Good vibrations at the VFW

Opening band Arbitration playing

The Walpole Veterans of Foreign Wars, next to Johnson Middle School on Robbins Road, would seem like a typical place for the men who have fought overseas to gather. Every few weeks, though, it is Walpole’s teen community who congregate there instead. The venue is opened every month or so on weekend nights for local adolescents to play and enjoy music, costing only $5 per person for three and a half hours of entertainment. The organization that has set up these events is P.A.P.’s Booking and Promotion, run by seniors Anthony Earabino, Patrick Maloney, and Pete Dugdale.
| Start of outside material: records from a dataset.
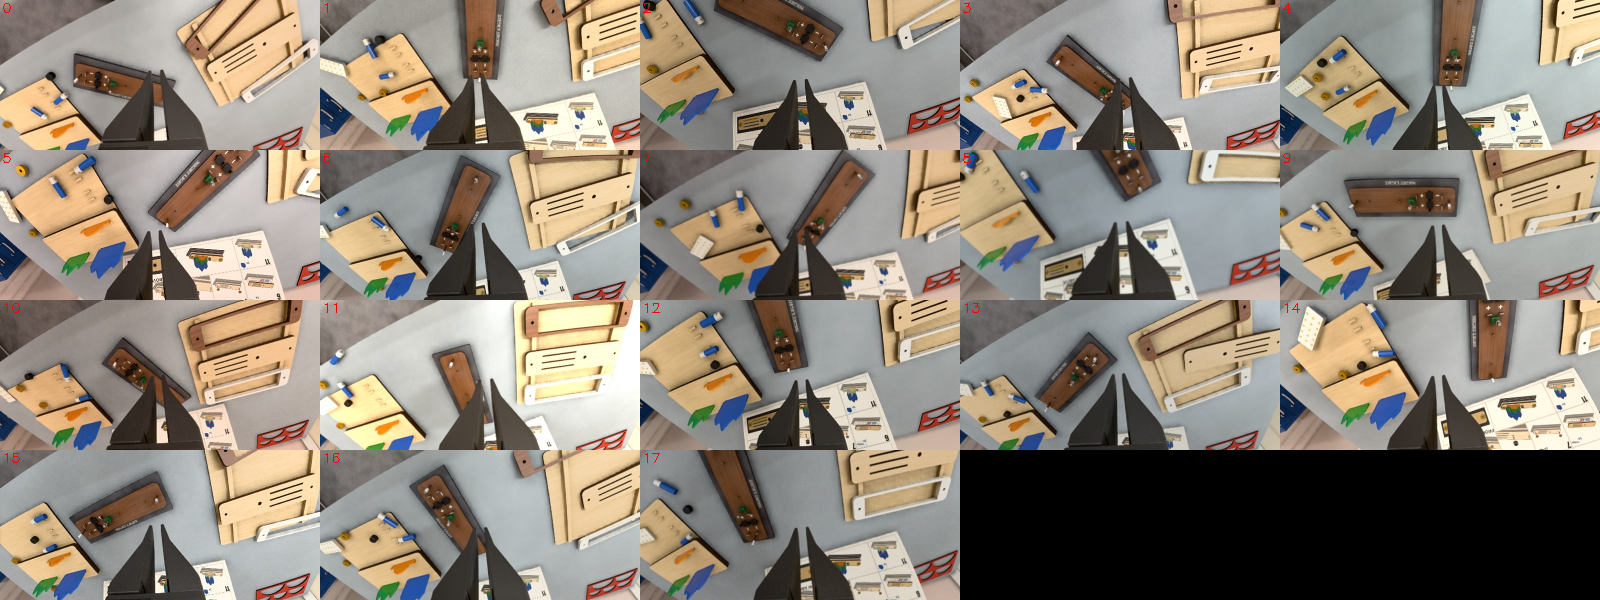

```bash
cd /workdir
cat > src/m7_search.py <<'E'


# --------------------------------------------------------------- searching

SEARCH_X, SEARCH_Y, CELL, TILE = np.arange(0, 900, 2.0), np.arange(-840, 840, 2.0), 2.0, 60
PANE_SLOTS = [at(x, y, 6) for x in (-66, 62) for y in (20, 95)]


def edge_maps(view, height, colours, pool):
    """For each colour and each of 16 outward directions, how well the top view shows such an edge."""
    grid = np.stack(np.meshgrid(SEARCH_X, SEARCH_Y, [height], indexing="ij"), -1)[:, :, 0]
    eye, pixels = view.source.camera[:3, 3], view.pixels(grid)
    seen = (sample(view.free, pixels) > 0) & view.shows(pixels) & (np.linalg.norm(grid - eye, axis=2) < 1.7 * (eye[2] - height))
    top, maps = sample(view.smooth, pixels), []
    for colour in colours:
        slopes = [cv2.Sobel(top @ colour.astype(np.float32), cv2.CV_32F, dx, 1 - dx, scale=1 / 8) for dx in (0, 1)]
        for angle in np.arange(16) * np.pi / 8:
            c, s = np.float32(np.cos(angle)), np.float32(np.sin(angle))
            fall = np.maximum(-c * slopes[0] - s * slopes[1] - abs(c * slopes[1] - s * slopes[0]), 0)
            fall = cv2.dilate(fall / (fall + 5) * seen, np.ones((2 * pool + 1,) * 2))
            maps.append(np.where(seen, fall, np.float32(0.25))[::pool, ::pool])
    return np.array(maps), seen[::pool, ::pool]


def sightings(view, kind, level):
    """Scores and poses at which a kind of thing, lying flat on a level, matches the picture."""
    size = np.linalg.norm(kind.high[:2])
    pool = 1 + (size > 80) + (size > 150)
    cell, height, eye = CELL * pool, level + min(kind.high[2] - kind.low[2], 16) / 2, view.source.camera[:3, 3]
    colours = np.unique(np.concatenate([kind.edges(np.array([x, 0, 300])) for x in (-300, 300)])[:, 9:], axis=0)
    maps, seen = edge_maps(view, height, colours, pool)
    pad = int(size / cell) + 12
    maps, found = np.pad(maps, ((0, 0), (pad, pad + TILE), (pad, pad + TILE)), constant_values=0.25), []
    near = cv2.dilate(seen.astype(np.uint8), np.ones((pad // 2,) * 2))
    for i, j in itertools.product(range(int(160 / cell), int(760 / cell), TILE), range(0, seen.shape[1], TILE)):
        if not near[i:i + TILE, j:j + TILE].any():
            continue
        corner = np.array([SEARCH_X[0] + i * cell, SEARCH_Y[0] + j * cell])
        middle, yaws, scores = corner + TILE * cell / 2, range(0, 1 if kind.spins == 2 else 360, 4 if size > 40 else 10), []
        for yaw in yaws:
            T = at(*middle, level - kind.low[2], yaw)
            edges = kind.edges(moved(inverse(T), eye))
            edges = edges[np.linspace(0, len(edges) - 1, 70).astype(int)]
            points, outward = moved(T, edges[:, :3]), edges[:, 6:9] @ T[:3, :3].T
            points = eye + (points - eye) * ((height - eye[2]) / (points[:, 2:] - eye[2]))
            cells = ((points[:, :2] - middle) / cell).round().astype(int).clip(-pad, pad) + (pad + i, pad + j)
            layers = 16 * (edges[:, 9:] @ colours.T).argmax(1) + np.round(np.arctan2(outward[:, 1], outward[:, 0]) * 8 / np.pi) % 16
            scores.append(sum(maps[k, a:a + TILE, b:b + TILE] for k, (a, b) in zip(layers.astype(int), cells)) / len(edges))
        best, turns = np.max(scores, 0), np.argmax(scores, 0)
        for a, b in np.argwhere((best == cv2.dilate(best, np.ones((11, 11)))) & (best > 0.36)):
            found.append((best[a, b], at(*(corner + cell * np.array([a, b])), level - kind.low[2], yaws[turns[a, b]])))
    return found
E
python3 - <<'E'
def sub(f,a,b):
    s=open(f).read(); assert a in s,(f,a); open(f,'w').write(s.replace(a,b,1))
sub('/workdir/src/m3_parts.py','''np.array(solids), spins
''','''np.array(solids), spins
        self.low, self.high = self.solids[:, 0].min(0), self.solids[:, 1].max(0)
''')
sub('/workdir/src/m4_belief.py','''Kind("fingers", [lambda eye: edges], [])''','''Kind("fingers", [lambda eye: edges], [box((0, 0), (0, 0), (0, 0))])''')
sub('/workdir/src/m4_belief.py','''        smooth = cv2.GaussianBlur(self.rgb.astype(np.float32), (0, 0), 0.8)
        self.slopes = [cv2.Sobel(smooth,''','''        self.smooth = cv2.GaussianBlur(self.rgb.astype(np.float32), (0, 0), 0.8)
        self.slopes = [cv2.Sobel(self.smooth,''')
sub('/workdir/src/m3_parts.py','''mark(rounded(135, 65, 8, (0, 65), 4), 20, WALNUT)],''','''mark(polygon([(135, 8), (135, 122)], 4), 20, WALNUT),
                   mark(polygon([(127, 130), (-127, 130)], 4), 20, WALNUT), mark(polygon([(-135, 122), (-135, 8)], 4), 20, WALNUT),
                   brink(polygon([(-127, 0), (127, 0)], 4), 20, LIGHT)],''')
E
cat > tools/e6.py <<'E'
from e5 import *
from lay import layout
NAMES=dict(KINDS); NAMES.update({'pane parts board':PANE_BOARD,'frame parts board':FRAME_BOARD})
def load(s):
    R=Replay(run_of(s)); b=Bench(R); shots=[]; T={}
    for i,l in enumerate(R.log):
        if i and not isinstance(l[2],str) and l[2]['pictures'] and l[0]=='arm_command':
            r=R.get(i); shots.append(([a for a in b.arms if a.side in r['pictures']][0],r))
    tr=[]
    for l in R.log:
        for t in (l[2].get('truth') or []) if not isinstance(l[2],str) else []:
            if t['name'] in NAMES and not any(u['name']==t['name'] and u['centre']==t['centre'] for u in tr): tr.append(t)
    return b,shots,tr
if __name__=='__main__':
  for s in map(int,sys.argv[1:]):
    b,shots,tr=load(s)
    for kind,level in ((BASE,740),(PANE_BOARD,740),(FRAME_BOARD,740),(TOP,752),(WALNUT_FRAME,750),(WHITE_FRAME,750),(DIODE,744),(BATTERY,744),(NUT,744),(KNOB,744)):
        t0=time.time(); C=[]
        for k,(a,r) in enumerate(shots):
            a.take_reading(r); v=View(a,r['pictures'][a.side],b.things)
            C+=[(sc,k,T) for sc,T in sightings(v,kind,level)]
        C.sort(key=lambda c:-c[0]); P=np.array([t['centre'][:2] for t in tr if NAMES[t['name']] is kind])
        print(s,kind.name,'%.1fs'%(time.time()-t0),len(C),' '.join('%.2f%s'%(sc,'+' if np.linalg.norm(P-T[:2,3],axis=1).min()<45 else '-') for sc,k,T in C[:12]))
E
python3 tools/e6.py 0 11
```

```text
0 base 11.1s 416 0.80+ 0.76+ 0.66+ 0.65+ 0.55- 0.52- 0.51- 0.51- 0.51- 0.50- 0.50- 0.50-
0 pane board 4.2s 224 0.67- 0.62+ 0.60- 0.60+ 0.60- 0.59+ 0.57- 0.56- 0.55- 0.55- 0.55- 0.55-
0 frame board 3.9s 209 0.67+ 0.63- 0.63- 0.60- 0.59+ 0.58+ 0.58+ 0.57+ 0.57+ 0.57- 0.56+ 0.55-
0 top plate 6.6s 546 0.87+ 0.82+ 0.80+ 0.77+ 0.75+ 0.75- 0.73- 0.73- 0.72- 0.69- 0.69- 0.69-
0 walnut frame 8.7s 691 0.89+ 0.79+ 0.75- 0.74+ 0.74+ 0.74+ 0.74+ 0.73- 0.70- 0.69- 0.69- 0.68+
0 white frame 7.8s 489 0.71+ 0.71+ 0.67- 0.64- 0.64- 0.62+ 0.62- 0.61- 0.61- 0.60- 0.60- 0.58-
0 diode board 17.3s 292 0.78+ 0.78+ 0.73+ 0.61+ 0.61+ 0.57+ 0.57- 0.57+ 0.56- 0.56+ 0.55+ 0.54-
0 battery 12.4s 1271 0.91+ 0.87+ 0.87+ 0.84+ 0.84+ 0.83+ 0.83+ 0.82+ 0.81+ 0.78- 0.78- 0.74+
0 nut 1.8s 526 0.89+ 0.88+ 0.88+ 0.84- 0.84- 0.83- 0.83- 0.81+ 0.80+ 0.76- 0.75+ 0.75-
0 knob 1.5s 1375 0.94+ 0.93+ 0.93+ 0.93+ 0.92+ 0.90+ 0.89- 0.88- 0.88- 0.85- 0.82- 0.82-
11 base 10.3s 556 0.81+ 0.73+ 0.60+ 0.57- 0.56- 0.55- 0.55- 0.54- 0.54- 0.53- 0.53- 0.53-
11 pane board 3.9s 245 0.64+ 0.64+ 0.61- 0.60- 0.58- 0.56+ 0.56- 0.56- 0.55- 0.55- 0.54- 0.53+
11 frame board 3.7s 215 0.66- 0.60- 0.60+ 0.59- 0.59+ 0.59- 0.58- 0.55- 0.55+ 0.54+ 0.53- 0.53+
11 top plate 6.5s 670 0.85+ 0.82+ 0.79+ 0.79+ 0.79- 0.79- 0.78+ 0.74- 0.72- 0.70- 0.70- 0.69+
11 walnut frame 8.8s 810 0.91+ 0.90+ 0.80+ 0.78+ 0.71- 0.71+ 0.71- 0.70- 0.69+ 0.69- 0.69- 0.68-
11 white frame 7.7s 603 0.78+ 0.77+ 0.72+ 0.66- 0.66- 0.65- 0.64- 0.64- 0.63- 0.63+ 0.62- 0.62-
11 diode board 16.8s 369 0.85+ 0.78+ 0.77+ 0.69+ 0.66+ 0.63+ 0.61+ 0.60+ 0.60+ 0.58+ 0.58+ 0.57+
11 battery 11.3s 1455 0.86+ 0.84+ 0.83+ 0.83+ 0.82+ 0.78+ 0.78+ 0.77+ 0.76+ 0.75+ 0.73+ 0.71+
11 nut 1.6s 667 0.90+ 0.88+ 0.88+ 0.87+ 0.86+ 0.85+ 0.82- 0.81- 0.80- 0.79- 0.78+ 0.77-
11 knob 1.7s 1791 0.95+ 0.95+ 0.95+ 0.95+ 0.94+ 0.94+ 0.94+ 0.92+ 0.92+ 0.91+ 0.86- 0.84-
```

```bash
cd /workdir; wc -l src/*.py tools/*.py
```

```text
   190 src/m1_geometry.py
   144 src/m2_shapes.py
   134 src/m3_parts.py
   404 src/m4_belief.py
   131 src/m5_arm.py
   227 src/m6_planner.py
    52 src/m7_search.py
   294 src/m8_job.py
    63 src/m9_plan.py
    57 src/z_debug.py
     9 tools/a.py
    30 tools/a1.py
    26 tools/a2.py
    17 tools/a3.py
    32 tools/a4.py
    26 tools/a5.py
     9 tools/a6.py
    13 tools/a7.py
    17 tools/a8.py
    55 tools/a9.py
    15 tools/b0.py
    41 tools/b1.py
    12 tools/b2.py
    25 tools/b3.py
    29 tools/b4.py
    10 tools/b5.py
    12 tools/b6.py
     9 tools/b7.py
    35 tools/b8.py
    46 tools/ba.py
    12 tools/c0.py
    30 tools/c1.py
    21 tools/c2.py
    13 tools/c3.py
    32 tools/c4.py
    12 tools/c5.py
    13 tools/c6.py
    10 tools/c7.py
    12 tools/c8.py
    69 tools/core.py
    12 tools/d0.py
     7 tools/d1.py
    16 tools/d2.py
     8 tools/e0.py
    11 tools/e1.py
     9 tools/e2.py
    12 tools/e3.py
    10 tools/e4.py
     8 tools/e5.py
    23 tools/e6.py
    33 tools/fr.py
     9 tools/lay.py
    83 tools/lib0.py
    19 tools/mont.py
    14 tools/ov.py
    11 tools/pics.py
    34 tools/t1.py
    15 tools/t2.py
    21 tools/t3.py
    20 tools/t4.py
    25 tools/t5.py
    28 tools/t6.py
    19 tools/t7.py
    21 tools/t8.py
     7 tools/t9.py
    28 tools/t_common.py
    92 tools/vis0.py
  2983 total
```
Preceding shows had the ska band Survey Says as the main attraction, coming up from their native New Jersey and asking only for gas money in return. They received positive reception for their original songs and a cover of “Friday” by Rebecca Black. A few students could be seen walking the halls the following Monday wearing their signed “Survey Says” t-shirts. The most recent show was Saturday, February 4, with five bands having played from 7-10:30 p.m.

There was a crowd of around 80 that mustered inside upon hearing the host introducing the opening band Arbitration, which includes seniors Zach Ganshirt and Pete Dugdale. For the rest of the night, the VFW was dark, sultry, and loud with distorted guitars, pounding drums, and unintelligible vocals. Arbitration, the metal band Gaia, and the hardcore bands Traveler and In Depths & Tides performed well, albeit some were better than others, like Gaia compared to Traveler. They did not need to play well, though, because all that the bands were trying to do was to have their anger resonate with the crowd. It can be seen that the crowd is riled up when they start moshing, dancing with flailing limbs as if meant to hit someone. Between sets, the swarm of people would go outside to escape the humidity and cool off as the next band gets ready and warms up. It was not until 10 or so until the head lining band, Lydia Ayer, was set up and ready to go.

Lydia Ayer had been sitting at their post all night selling shirts and EPs and practicing to play top-quality work, and perfection they made. By the time Lydia Ayer got on stage, most of the array of people had retired for the night, but it was at this time that the energy was at its highest. Since there was a lack of people, there was a more of an area for moshing. That and the fact that Lydia Ayer put on a great show with strong, although unclear, vocals; high-energy music; and a kind attitude toward the crowd—seen when they would not play unless one person, who was trying to pick fights with others, left.  When asked about Lydia Ayer’s performance on Saturday, junior Andrew Single said,”They were by far the most together band at that show, but they also really held up to most of the other ‘professional’ shows that I’ve seen recently.  Definitely when people hear ‘local music’, they think it’s some two-bit high school band, but this was something that the music scene should really pride themselves in.”